The prize winning research ranged from understanding the consequences of a newly discovered gene mutation linked to MND, to why the junction between nerves and muscles is one of the earliest signs of motor neurone damage, to a new statistical analysis to make clinical trials quicker and more efficient. Below I’ve explained more about the research that the winners presented.
Understanding of why CCNF mutations cause MND
Dr Albert Lee is a post-doc researcher based at Macquarie University in New South Wales, Australia. In April 2016 colleagues at Macquarie found a link between mutations in a gene called ‘CCNF’ and MND and FTD. Hot on the heels of making this link, Albert is investigating how mutations in CCNF cause motor neurones to die in MND.
CCNF and the protein it makes, called Cyclin F is involved in labelling proteins ready for recycling within the cell. Albert found that the mutated Cyclin F added more labels than normal, as the labelling function couldn’t be switched off. The effect of this was that some proteins were recycled before they needed to, which in turn led to lower levels in the cell to carry out their normal function. He found that these prematurely recycled proteins controlled cell survival. Thus lower levels of these proteins may be one of the reasons for motor neurones dying in MND. More work is need to confirm these finding for definite.
How is the junction between nerves and muscles damaged early in MND?
We have different types of muscle that allow us to do different things – for example, it’s a different type of muscle that allows people to run marathons (slow muscle) in comparison to the type of muscle that helps people to sprint (fast muscle). Where motor neurones and muscles meet is known as the neuromuscular junction. There is evidence that in MND the neuromuscular junction is one of the first parts of the motor neurone to get damaged.
Elsa Tremblay’s PhD research at the University of Montreal in Canada is looking at the way motor neurones connect to and stimulate muscles, and how this changes in MND. In particular, she’s looking at how different types of muscle are affected in MND.
Elsa examined the electrical activity of the fast and slow muscle types at different stages of MND disease progression. As she was looking at a mouse model of MND, she could see what happens to the fine balance of electrical signals before any signs of MND were seen. She found that electrical signaling at the neuromuscular junction is different in mice with MND, compared to healthy mice. Differences were found depending on the type of muscle and also depending on the stage of the disease. All this information is important to help us target drugs to slow down or stop the damage seen at the neuromuscular junction in MND.
New ways of designing clinical trials
The clinical poster prize was won by Ruben van Eijk from Utrecht in The Netherlands for his research looking at clinical trial design. A traditional way of running a clinical trial is to decide before you start how many people you need to take part and for how long, so that you can tell for sure that a drug does or doesn’t work. Researchers have to wait until the end of the trial before the analysis on whether it has worked can be carried out. This statistical analysis is important, as it is part of the evidence that regulators such as the MHRA in the UK or the FDA in USA ask for when considering whether to licence a drug.
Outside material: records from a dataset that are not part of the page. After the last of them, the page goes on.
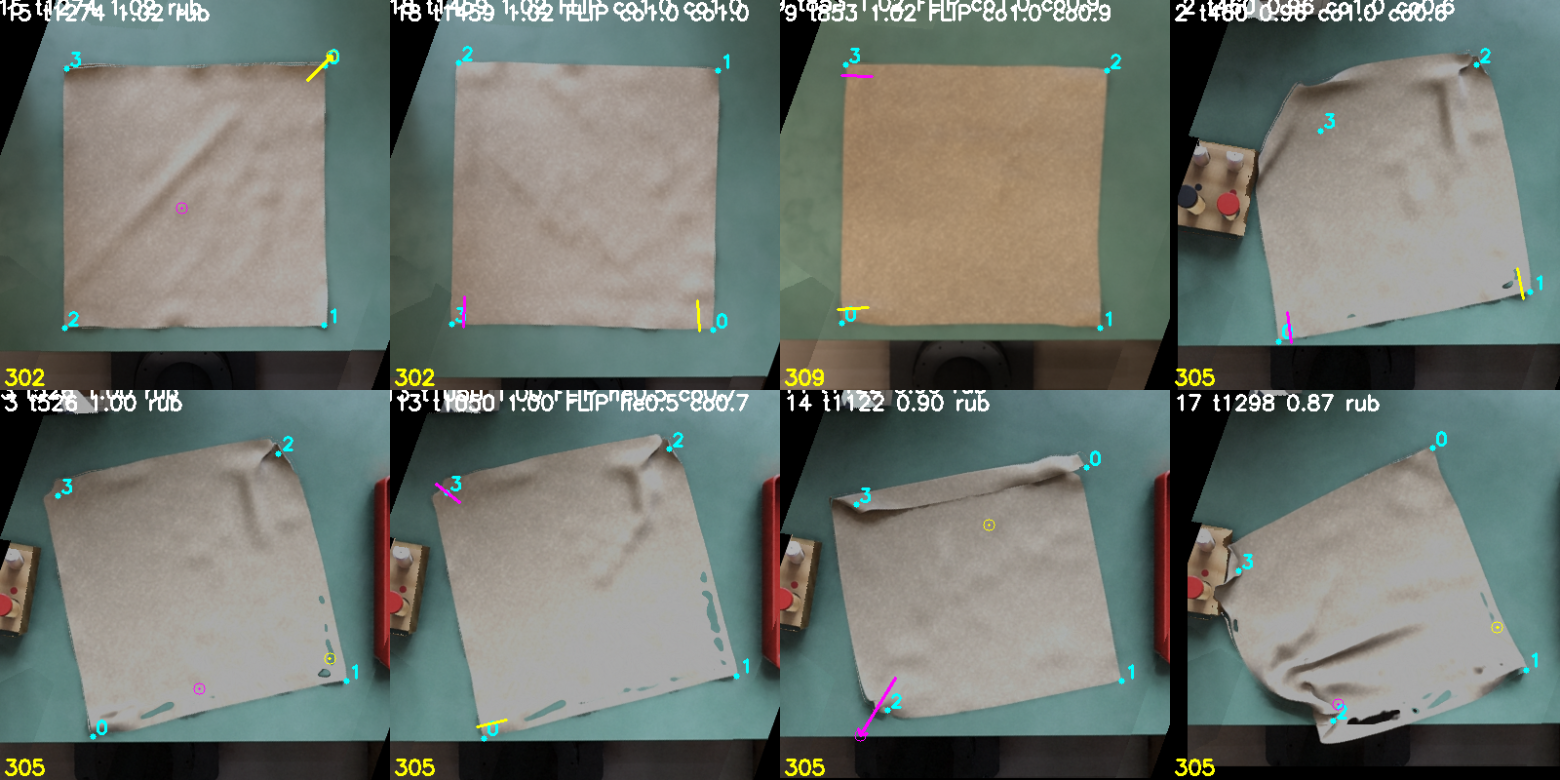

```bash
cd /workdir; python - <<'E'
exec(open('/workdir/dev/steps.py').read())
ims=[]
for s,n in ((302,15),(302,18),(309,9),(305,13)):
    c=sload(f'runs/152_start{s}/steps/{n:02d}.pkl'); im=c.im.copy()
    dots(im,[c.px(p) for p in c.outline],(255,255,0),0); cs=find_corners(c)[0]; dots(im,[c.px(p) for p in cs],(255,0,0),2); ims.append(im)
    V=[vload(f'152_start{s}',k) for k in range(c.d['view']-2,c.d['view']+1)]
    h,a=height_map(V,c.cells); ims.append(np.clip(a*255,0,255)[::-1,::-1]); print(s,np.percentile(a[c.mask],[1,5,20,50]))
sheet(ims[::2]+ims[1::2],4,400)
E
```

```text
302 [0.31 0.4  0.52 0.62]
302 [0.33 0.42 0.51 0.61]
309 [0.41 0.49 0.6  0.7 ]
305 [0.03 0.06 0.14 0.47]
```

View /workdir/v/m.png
There are now new statistical methods available that allow researchers to continually analyse the results of a clinical trial as they go along. The advantage of this is that they may get an answer quicker than a traditionally-designed trial. However, before a new trial uses this new method of analysis, it is important to find out if it works. Ruben van Eijk used the data from an old clinical trial in MND that didn’t find a beneficial effect and re-analysed the data using the new methods. He still found that the drug didn’t work. However, with the new method he found you would need slightly more people to take part in this trial, but that the trial could’ve been shorter and involved fewer visits to the hospital.
It was important to highlight his findings, so that those designing trials in the future have greater confidence that new types of analysis do work and can lead us to get answers quicker on whether the drug works in MND or not.
More information
More information on the poster prize is available on our website, together with scientific summaries (known as abstracts) of all of the talks and posters from the conference.
You can read more about clinical trials and how they are designed in our clinical trials information sheet.
The 27th International ALS/MND Symposium, 6 – 9 December 2016, Dublin, Ireland.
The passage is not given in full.